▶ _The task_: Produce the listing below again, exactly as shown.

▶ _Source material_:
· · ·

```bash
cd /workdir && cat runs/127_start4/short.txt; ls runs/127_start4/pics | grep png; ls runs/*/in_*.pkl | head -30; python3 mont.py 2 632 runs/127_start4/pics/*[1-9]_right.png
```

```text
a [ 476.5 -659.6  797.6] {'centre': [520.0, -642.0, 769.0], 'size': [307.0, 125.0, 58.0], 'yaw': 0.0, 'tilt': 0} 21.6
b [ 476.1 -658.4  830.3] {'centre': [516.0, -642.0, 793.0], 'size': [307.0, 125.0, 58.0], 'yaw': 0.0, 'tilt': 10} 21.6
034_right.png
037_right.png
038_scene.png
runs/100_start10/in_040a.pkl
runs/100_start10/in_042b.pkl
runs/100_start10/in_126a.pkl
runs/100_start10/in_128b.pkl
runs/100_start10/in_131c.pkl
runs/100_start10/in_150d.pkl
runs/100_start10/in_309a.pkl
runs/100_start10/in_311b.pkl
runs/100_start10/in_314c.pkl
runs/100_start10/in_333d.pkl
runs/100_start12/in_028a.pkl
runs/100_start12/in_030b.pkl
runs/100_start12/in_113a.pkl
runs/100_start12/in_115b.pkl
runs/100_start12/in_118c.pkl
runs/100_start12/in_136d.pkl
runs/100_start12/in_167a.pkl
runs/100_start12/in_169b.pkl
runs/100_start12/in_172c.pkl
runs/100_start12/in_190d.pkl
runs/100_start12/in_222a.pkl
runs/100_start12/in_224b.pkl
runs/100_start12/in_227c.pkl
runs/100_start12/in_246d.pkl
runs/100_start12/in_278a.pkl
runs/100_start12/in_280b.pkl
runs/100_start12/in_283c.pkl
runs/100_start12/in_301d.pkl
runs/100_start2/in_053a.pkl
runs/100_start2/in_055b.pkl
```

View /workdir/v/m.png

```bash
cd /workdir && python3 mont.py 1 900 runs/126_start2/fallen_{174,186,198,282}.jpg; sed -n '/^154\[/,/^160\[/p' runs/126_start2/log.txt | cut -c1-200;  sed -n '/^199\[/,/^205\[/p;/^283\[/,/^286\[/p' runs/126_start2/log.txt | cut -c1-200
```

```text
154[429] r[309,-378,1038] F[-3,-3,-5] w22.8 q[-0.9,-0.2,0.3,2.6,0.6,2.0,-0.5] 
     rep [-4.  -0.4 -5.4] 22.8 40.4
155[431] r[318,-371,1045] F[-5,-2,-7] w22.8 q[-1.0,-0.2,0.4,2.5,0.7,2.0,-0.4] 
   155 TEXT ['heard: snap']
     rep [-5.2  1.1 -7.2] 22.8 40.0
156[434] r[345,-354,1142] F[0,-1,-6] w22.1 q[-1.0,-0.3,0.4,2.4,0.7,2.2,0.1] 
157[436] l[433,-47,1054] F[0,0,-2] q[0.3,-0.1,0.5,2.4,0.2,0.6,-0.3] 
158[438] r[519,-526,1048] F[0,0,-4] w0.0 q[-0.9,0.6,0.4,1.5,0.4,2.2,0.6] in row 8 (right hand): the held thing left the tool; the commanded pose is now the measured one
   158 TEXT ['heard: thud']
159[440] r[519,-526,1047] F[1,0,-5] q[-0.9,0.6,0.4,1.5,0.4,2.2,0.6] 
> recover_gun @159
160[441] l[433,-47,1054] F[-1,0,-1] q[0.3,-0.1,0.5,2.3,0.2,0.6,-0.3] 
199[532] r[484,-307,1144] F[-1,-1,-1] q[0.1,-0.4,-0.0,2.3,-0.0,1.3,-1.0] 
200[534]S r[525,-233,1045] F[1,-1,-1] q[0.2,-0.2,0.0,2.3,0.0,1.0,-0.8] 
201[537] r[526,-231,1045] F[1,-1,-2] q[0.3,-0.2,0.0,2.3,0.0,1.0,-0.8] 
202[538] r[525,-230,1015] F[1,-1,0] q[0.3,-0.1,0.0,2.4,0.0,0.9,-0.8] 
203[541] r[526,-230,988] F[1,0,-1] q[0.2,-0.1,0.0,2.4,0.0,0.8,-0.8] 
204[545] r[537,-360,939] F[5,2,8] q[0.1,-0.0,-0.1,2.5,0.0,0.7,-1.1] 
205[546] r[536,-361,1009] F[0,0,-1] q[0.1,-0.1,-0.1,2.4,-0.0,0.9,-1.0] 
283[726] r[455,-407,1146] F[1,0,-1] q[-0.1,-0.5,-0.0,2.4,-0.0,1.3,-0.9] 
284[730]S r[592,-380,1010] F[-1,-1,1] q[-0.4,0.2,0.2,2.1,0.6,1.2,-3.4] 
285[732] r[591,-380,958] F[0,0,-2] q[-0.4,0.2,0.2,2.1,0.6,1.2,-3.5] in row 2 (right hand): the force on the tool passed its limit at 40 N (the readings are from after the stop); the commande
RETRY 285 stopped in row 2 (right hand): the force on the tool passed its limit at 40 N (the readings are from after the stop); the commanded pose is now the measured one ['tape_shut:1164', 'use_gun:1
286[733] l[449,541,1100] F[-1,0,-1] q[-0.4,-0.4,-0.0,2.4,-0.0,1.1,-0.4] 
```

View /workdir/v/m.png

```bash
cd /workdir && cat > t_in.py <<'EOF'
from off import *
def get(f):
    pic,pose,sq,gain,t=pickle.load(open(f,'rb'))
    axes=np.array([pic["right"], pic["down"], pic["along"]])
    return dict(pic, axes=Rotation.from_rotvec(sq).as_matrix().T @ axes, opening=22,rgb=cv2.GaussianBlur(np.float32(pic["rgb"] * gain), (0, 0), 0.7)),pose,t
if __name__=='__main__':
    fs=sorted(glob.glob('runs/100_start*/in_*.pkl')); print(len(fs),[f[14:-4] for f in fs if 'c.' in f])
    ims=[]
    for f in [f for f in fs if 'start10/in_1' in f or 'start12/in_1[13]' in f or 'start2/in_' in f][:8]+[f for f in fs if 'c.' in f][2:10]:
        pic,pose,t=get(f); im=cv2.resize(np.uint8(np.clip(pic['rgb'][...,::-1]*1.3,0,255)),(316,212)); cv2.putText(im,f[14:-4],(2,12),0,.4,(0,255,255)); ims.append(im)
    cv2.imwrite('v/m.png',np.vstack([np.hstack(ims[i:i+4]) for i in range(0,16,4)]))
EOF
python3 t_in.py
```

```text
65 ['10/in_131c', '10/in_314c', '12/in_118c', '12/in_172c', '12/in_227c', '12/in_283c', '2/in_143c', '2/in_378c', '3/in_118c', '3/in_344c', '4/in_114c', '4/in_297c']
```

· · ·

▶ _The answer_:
```bash
cd /workdir && cat runs/127_start4/short.txt; ls runs/127_start4/pics | grep png; ls runs/*/in_*.pkl | head -30; python3 mont.py 2 632 runs/127_start4/pics/*[1-9]_right.png
```

```text
a [ 476.5 -659.6  797.6] {'centre': [520.0, -642.0, 769.0], 'size': [307.0, 125.0, 58.0], 'yaw': 0.0, 'tilt': 0} 21.6
b [ 476.1 -658.4  830.3] {'centre': [516.0, -642.0, 793.0], 'size': [307.0, 125.0, 58.0], 'yaw': 0.0, 'tilt': 10} 21.6
034_right.png
037_right.png
038_scene.png
runs/100_start10/in_040a.pkl
runs/100_start10/in_042b.pkl
runs/100_start10/in_126a.pkl
runs/100_start10/in_128b.pkl
runs/100_start10/in_131c.pkl
runs/100_start10/in_150d.pkl
runs/100_start10/in_309a.pkl
runs/100_start10/in_311b.pkl
runs/100_start10/in_314c.pkl
runs/100_start10/in_333d.pkl
runs/100_start12/in_028a.pkl
runs/100_start12/in_030b.pkl
runs/100_start12/in_113a.pkl
runs/100_start12/in_115b.pkl
runs/100_start12/in_118c.pkl
runs/100_start12/in_136d.pkl
runs/100_start12/in_167a.pkl
runs/100_start12/in_169b.pkl
runs/100_start12/in_172c.pkl
runs/100_start12/in_190d.pkl
runs/100_start12/in_222a.pkl
runs/100_start12/in_224b.pkl
runs/100_start12/in_227c.pkl
runs/100_start12/in_246d.pkl
runs/100_start12/in_278a.pkl
runs/100_start12/in_280b.pkl
runs/100_start12/in_283c.pkl
runs/100_start12/in_301d.pkl
runs/100_start2/in_053a.pkl
runs/100_start2/in_055b.pkl
```

View /workdir/v/m.png

```bash
cd /workdir && python3 mont.py 1 900 runs/126_start2/fallen_{174,186,198,282}.jpg; sed -n '/^154\[/,/^160\[/p' runs/126_start2/log.txt | cut -c1-200;  sed -n '/^199\[/,/^205\[/p;/^283\[/,/^286\[/p' runs/126_start2/log.txt | cut -c1-200
```

```text
154[429] r[309,-378,1038] F[-3,-3,-5] w22.8 q[-0.9,-0.2,0.3,2.6,0.6,2.0,-0.5] 
     rep [-4.  -0.4 -5.4] 22.8 40.4
155[431] r[318,-371,1045] F[-5,-2,-7] w22.8 q[-1.0,-0.2,0.4,2.5,0.7,2.0,-0.4] 
   155 TEXT ['heard: snap']
     rep [-5.2  1.1 -7.2] 22.8 40.0
156[434] r[345,-354,1142] F[0,-1,-6] w22.1 q[-1.0,-0.3,0.4,2.4,0.7,2.2,0.1] 
157[436] l[433,-47,1054] F[0,0,-2] q[0.3,-0.1,0.5,2.4,0.2,0.6,-0.3] 
158[438] r[519,-526,1048] F[0,0,-4] w0.0 q[-0.9,0.6,0.4,1.5,0.4,2.2,0.6] in row 8 (right hand): the held thing left the tool; the commanded pose is now the measured one
   158 TEXT ['heard: thud']
159[440] r[519,-526,1047] F[1,0,-5] q[-0.9,0.6,0.4,1.5,0.4,2.2,0.6] 
> recover_gun @159
160[441] l[433,-47,1054] F[-1,0,-1] q[0.3,-0.1,0.5,2.3,0.2,0.6,-0.3] 
199[532] r[484,-307,1144] F[-1,-1,-1] q[0.1,-0.4,-0.0,2.3,-0.0,1.3,-1.0] 
200[534]S r[525,-233,1045] F[1,-1,-1] q[0.2,-0.2,0.0,2.3,0.0,1.0,-0.8] 
201[537] r[526,-231,1045] F[1,-1,-2] q[0.3,-0.2,0.0,2.3,0.0,1.0,-0.8] 
202[538] r[525,-230,1015] F[1,-1,0] q[0.3,-0.1,0.0,2.4,0.0,0.9,-0.8] 
203[541] r[526,-230,988] F[1,0,-1] q[0.2,-0.1,0.0,2.4,0.0,0.8,-0.8] 
204[545] r[537,-360,939] F[5,2,8] q[0.1,-0.0,-0.1,2.5,0.0,0.7,-1.1] 
205[546] r[536,-361,1009] F[0,0,-1] q[0.1,-0.1,-0.1,2.4,-0.0,0.9,-1.0] 
283[726] r[455,-407,1146] F[1,0,-1] q[-0.1,-0.5,-0.0,2.4,-0.0,1.3,-0.9] 
284[730]S r[592,-380,1010] F[-1,-1,1] q[-0.4,0.2,0.2,2.1,0.6,1.2,-3.4] 
285[732] r[591,-380,958] F[0,0,-2] q[-0.4,0.2,0.2,2.1,0.6,1.2,-3.5] in row 2 (right hand): the force on the tool passed its limit at 40 N (the readings are from after the stop); the commande
RETRY 285 stopped in row 2 (right hand): the force on the tool passed its limit at 40 N (the readings are from after the stop); the commanded pose is now the measured one ['tape_shut:1164', 'use_gun:1
286[733] l[449,541,1100] F[-1,0,-1] q[-0.4,-0.4,-0.0,2.4,-0.0,1.1,-0.4] 
```

View /workdir/v/m.png

```bash
cd /workdir && cat > t_in.py <<'EOF'
from off import *
def get(f):
    pic,pose,sq,gain,t=pickle.load(open(f,'rb'))
    axes=np.array([pic["right"], pic["down"], pic["along"]])
    return dict(pic, axes=Rotation.from_rotvec(sq).as_matrix().T @ axes, opening=22,rgb=cv2.GaussianBlur(np.float32(pic["rgb"] * gain), (0, 0), 0.7)),pose,t
if __name__=='__main__':
    fs=sorted(glob.glob('runs/100_start*/in_*.pkl')); print(len(fs),[f[14:-4] for f in fs if 'c.' in f])
    ims=[]
    for f in [f for f in fs if 'start10/in_1' in f or 'start12/in_1[13]' in f or 'start2/in_' in f][:8]+[f for f in fs if 'c.' in f][2:10]:
        pic,pose,t=get(f); im=cv2.resize(np.uint8(np.clip(pic['rgb'][...,::-1]*1.3,0,255)),(316,212)); cv2.putText(im,f[14:-4],(2,12),0,.4,(0,255,255)); ims.append(im)
    cv2.imwrite('v/m.png',np.vstack([np.hstack(ims[i:i+4]) for i in range(0,16,4)]))
EOF
python3 t_in.py
```

```text
65 ['10/in_131c', '10/in_314c', '12/in_118c', '12/in_172c', '12/in_227c', '12/in_283c', '2/in_143c', '2/in_378c', '3/in_118c', '3/in_344c', '4/in_114c', '4/in_297c']
```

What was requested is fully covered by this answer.